Я колеблюсь, и ему это не нравится.
Прежде
Я переворачиваюсь прежде, чем успеваю пройти два фута. От следующего удара у меня перед глазами появляются звезды, голова откидывается назад.
Я чувствую, как у меня ломается нос, и внезапно становится трудно дышать.
Я почти онемела, боль растворяется в темноте, как будто это происходит с кем-то другим. Когда я смотрю в его глаза, я знаю, что сегодня ночью он убьет меня. Я чувствую это своей душой.
Я отказываюсь просить или умолять, поэтому держу рот на замке, и он ненавидит это еще больше, его темные глаза наполняются маниакальным ликованием.
— Ты хочешь ребенка, Эмбер? усмехается он, плюя мне в лицо. — Тогда давай родим тебе ребенка.
Схватив меня за волосы, он тащит меня вверх по лестнице. Я кричу, когда мое тело ударяется о каждую ступеньку, и онемение сменяется мучительной болью. Я чувствую, как ломаются кости, моя кожа покрывается синяками и царапинами, но он не смягчается.
Он швыряет меня на кровать. Я едва могу поднять голову, когда он пинком захлопывает дверь.
Схватив мое лицо, он прижимает меня к кровати, не обращая внимания на мои движения. Я не могу дышать, когда зажимаю зубами одеяло. Он удерживает меня на месте, когда вонзается в меня, агония становится невыносимой, так как я еще не исцелилась от того, что было раньше. Я начинаю задыхаться, но он сильнее прижимает мою голову к кровати.
Его бедра громко бьются, когда он насилует меня.
Я, должно быть, теряю сознание, потому что, когда я прихожу в себя, мои движения вялые, и я кашляю. Я чувствую, как его сперма стекает по моим бедрам, и по какой-то причине мне хочется плакать.

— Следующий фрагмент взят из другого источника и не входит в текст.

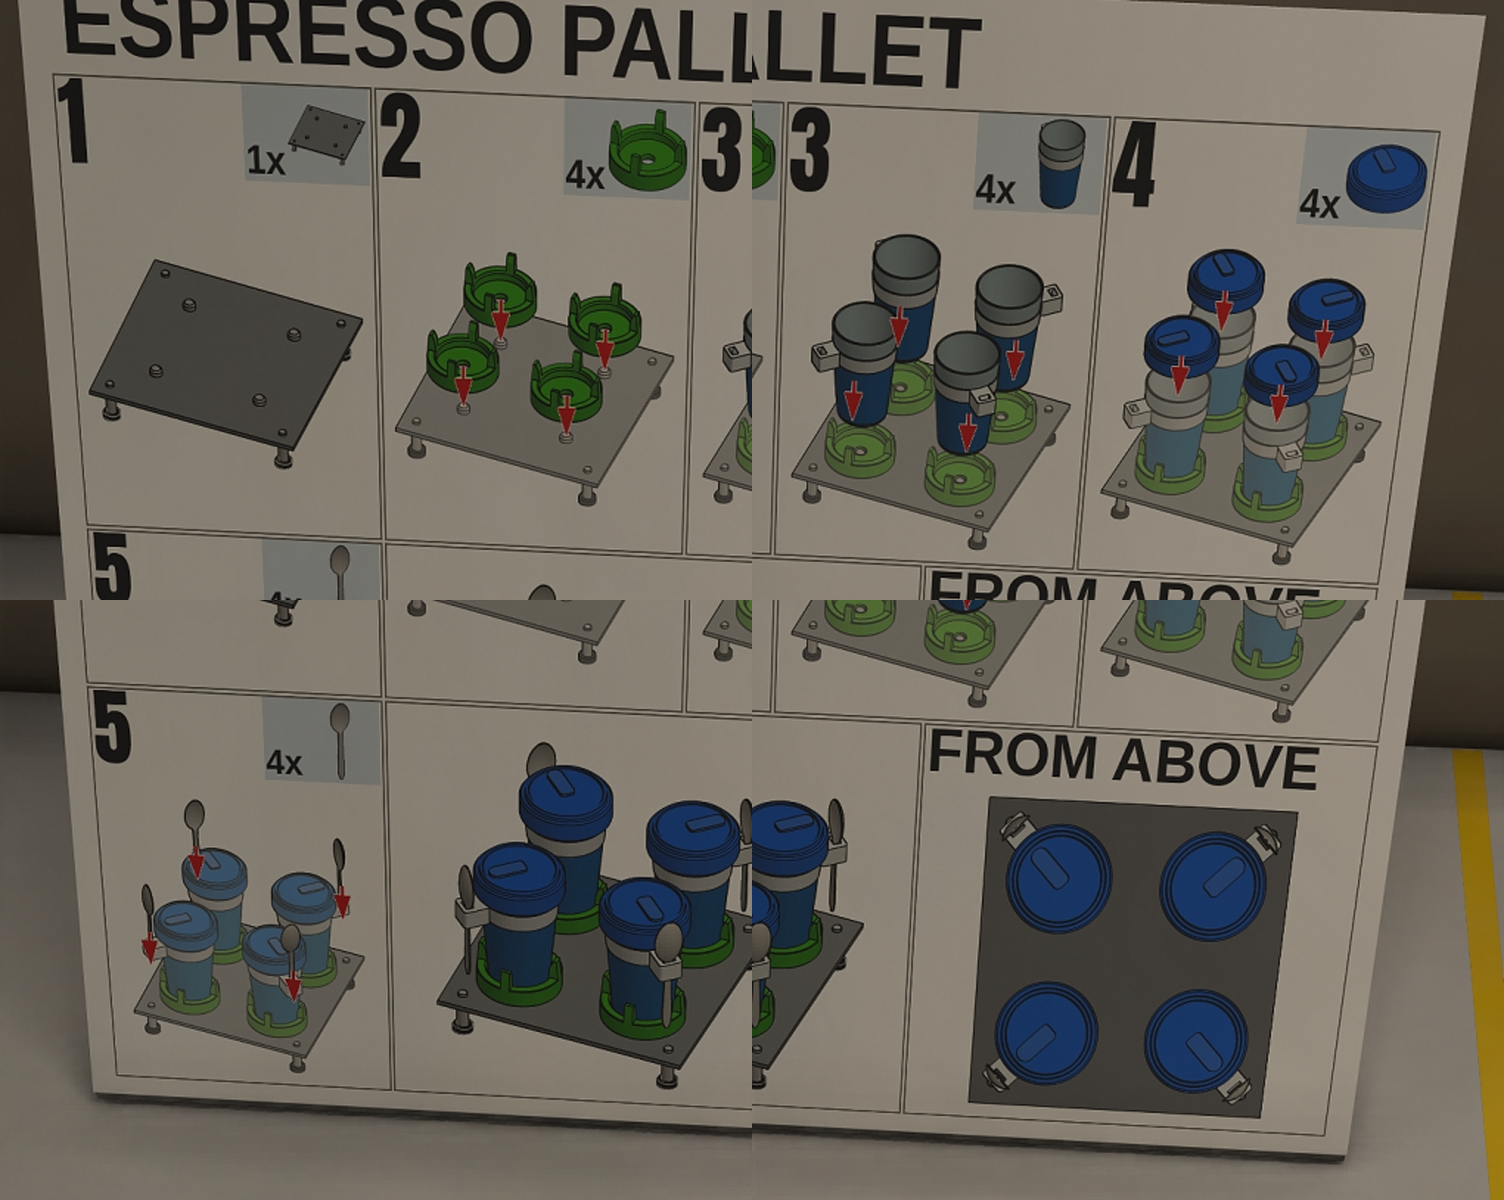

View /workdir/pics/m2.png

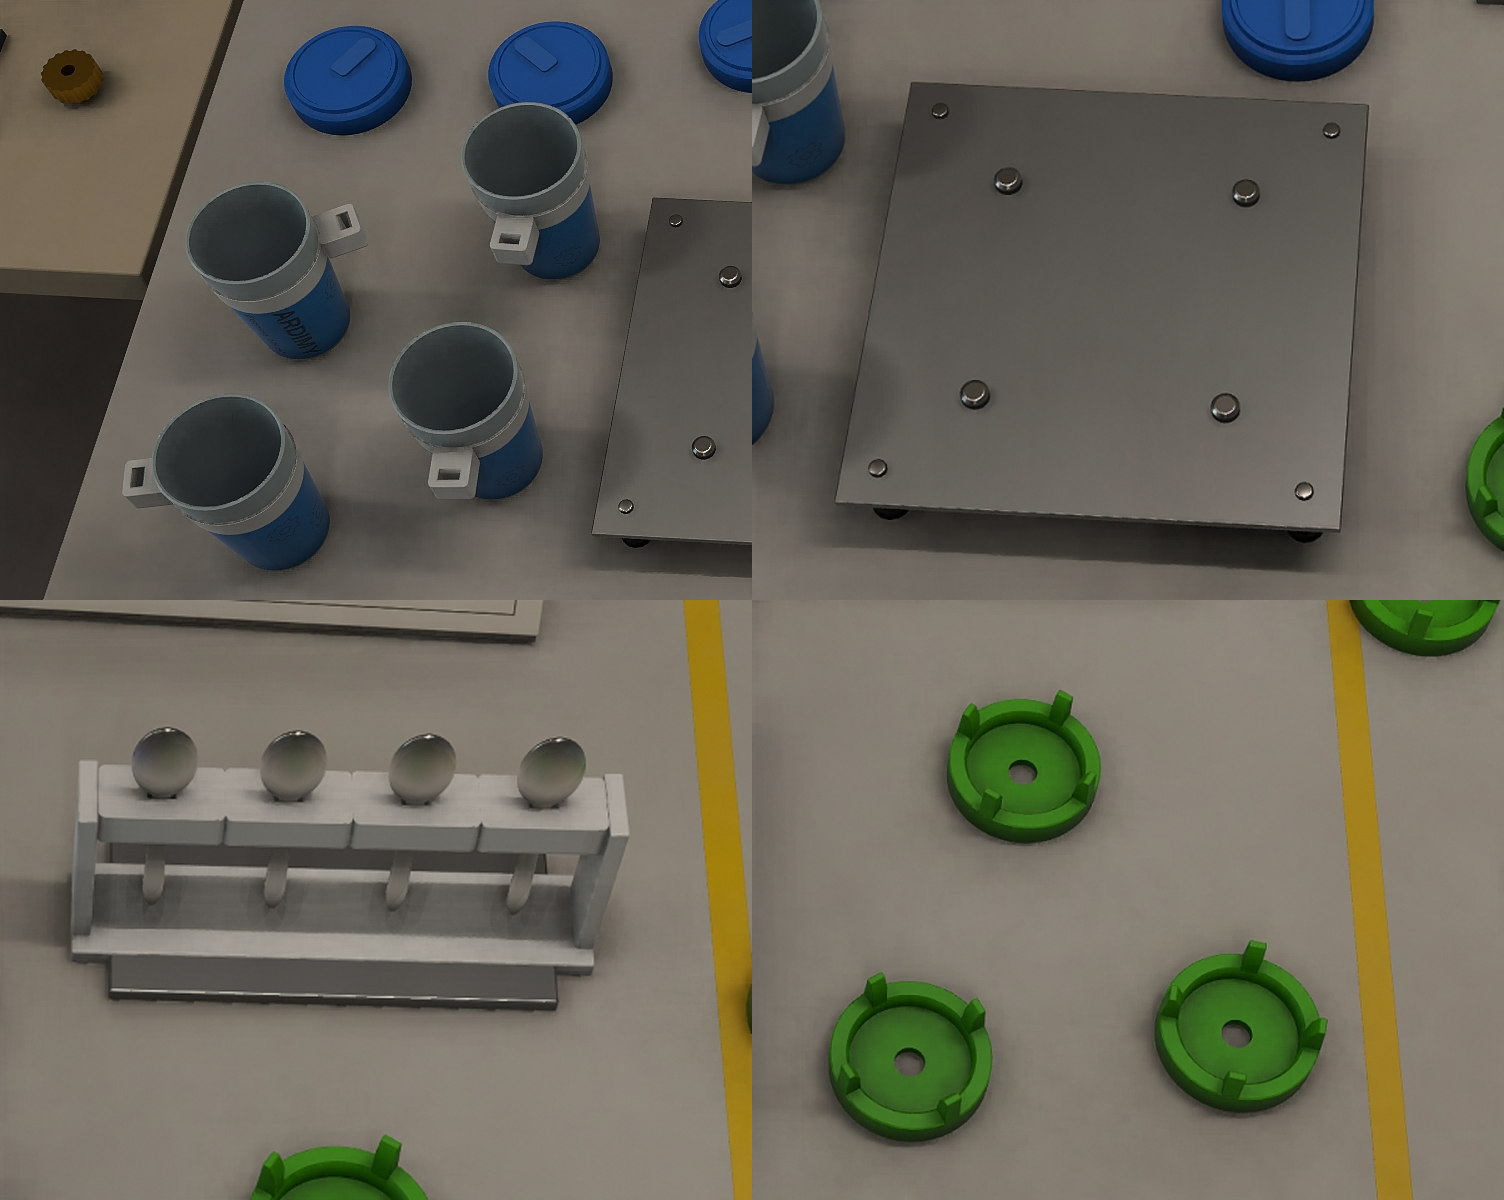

Я не знаю почему. Раньше он поступал гораздо хуже.
Намного, намного хуже.
Каким-то образом я нахожу в себе силы перевернуться. Он закуривает сигарету, свирепо глядя на меня, и я впервые разжимаю свои воспаленные, кровоточащие губы.
— Убей меня, — умоляю я.
— Что? — бормочет он, наклоняясь и прижимая зажженную сигарету к моему бедру. Я кричу от агонии, запах моей горящей плоти наполняет воздух.
— Убей меня!
— Ты хочешь, чтобы я убил тебя, Эмбер? Слишком просто. Я собираюсь запереть тебя здесь навсегда. Я буду трахать это маленькое упругое тело каждый день, пока ты снова не забеременеешь, а потом, когда ребенок родится, я убью тебя. Я скажу, что ты умерла при родах. «Скорбящий вдовец» станет хитом города. Я найду другую женщину, которая более послушна и лучше в постели. Никто тебя не вспомнит. Никто даже не будет оплакивать тебя. — Он тащит меня на чердак и захлопывает дверь, оставляя меня в темноте.